11. The method according to claim 1, wherein, in the step (2), the amount of maleic anhydride used is 30% by weight or less of the organic solvent.

12. The method according to claim 11, wherein maleic anhydride is used in an amount of 5 to 25 wt% of the organic solvent.

13. The method according to claim 12, wherein maleic anhydride is used in an amount of 10 to 20 wt% of the organic solvent.

14. The process according to claim 1 or 13, wherein the organic solvent is selected from alkanes, aromatics and compounds of formula R₁-COO-R₂At least one of organic acid alkyl esters of (1), wherein R₁And R₂Is C₁～C₅Alkyl group of (1).

15. The process of claim 1 or 7, wherein the copolymerization is a free radical polymerization.

16. The method of claim 15, wherein the copolymerization is performed by a method comprising: and mixing the organic solvent, maleic anhydride and the initiator to form an organic reaction liquid, and then adding the dehydrogenation product into the organic reaction liquid to carry out copolymerization reaction.

17. The method of claim 1, wherein the polymer is C in the dehydrogenation product₄Copolymers of lower terminal olefins with maleic anhydride; the content of the maleic anhydride structural unit in the polymer is 48-52 mol%.

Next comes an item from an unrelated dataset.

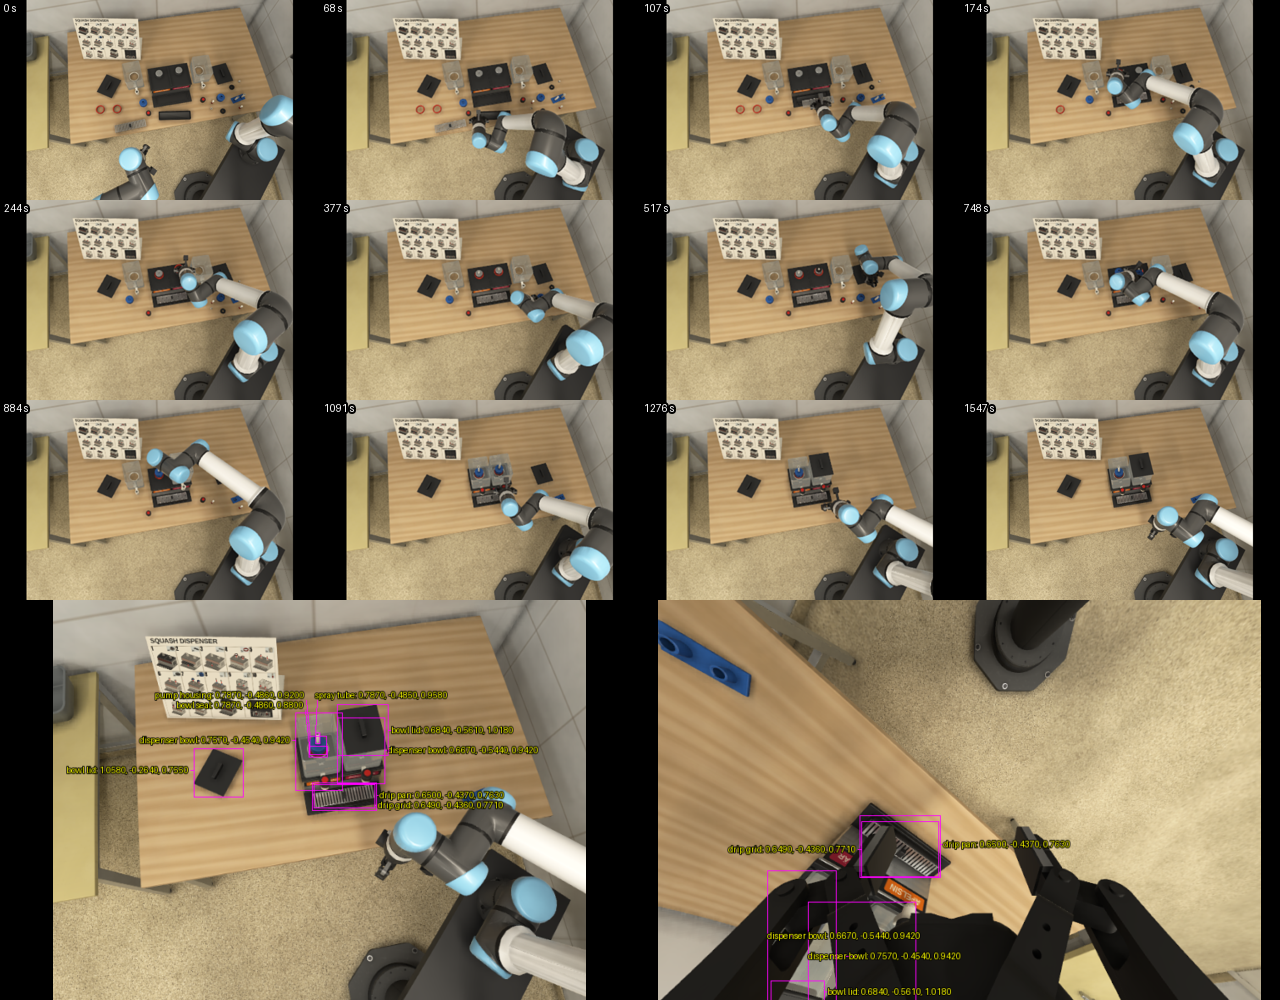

18. An apparatus for producing 2-butene from butane, comprising: dehydrogenation equipment, polymerization equipment, a gas-liquid separator, gas-phase separation equipment, carbon four-fraction separation equipment and a liquid-solid separator; wherein the content of the first and second substances,

the polymerization equipment is communicated with the dehydrogenation equipment and is used for carrying out copolymerization reaction on a dehydrogenation product discharged by the dehydrogenation equipment and maleic anhydride;

the four-carbon fraction separation device is communicated with the dehydrogenation device so as to recycle butane back to the dehydrogenation device;

the liquid-solid separator is communicated with the gas-liquid separator and is used for separating the liquid-solid mixture to obtain a polymer containing maleic anhydride functional groups; the liquid-solid separator is in communication with the polymerization apparatus to return separated liquid.